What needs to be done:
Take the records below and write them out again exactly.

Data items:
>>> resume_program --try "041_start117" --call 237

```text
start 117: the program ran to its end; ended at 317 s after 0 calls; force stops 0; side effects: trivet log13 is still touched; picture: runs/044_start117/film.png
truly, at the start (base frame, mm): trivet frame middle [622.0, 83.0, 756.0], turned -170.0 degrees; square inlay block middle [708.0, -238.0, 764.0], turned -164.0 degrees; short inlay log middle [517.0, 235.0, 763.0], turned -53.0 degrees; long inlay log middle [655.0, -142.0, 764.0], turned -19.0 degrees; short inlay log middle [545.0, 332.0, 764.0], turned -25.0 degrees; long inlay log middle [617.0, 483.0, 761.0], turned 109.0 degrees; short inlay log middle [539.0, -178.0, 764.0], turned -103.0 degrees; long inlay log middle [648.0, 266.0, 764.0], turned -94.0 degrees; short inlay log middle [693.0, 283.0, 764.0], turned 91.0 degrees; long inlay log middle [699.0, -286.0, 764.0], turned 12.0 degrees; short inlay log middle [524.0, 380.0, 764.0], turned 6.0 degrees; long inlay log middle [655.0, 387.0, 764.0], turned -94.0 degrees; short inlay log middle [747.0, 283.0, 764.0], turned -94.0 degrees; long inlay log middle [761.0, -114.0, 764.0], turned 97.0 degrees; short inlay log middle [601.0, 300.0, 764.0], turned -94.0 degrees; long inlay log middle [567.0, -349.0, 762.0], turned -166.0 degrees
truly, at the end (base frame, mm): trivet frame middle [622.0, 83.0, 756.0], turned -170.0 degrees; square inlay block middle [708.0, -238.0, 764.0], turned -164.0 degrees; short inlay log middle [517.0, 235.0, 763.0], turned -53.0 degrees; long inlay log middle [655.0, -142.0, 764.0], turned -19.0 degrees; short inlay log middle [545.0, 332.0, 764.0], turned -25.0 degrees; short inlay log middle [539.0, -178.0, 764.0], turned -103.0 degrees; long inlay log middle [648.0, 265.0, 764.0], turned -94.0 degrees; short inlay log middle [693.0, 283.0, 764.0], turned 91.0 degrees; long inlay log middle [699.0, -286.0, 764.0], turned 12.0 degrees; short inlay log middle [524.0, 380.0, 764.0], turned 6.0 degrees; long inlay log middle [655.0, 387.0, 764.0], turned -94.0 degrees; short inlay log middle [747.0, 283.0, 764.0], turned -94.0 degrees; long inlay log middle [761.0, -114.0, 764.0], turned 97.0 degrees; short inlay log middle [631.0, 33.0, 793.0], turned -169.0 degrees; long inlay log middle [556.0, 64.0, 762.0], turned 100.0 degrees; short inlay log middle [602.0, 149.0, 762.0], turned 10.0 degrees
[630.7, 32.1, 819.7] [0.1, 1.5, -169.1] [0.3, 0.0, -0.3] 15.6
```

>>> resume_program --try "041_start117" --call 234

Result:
>>> resume_program --try "041_start117" --call 237

```text
start 117: the program ran to its end; ended at 317 s after 0 calls; force stops 0; side effects: trivet log13 is still touched; picture: runs/044_start117/film.png
truly, at the start (base frame, mm): trivet frame middle [622.0, 83.0, 756.0], turned -170.0 degrees; square inlay block middle [708.0, -238.0, 764.0], turned -164.0 degrees; short inlay log middle [517.0, 235.0, 763.0], turned -53.0 degrees; long inlay log middle [655.0, -142.0, 764.0], turned -19.0 degrees; short inlay log middle [545.0, 332.0, 764.0], turned -25.0 degrees; long inlay log middle [617.0, 483.0, 761.0], turned 109.0 degrees; short inlay log middle [539.0, -178.0, 764.0], turned -103.0 degrees; long inlay log middle [648.0, 266.0, 764.0], turned -94.0 degrees; short inlay log middle [693.0, 283.0, 764.0], turned 91.0 degrees; long inlay log middle [699.0, -286.0, 764.0], turned 12.0 degrees; short inlay log middle [524.0, 380.0, 764.0], turned 6.0 degrees; long inlay log middle [655.0, 387.0, 764.0], turned -94.0 degrees; short inlay log middle [747.0, 283.0, 764.0], turned -94.0 degrees; long inlay log middle [761.0, -114.0, 764.0], turned 97.0 degrees; short inlay log middle [601.0, 300.0, 764.0], turned -94.0 degrees; long inlay log middle [567.0, -349.0, 762.0], turned -166.0 degrees
truly, at the end (base frame, mm): trivet frame middle [622.0, 83.0, 756.0], turned -170.0 degrees; square inlay block middle [708.0, -238.0, 764.0], turned -164.0 degrees; short inlay log middle [517.0, 235.0, 763.0], turned -53.0 degrees; long inlay log middle [655.0, -142.0, 764.0], turned -19.0 degrees; short inlay log middle [545.0, 332.0, 764.0], turned -25.0 degrees; short inlay log middle [539.0, -178.0, 764.0], turned -103.0 degrees; long inlay log middle [648.0, 265.0, 764.0], turned -94.0 degrees; short inlay log middle [693.0, 283.0, 764.0], turned 91.0 degrees; long inlay log middle [699.0, -286.0, 764.0], turned 12.0 degrees; short inlay log middle [524.0, 380.0, 764.0], turned 6.0 degrees; long inlay log middle [655.0, 387.0, 764.0], turned -94.0 degrees; short inlay log middle [747.0, 283.0, 764.0], turned -94.0 degrees; long inlay log middle [761.0, -114.0, 764.0], turned 97.0 degrees; short inlay log middle [631.0, 33.0, 793.0], turned -169.0 degrees; long inlay log middle [556.0, 64.0, 762.0], turned 100.0 degrees; short inlay log middle [602.0, 149.0, 762.0], turned 10.0 degrees
[630.7, 32.1, 819.7] [0.1, 1.5, -169.1] [0.3, 0.0, -0.3] 15.6
```

>>> resume_program --try "041_start117" --call 234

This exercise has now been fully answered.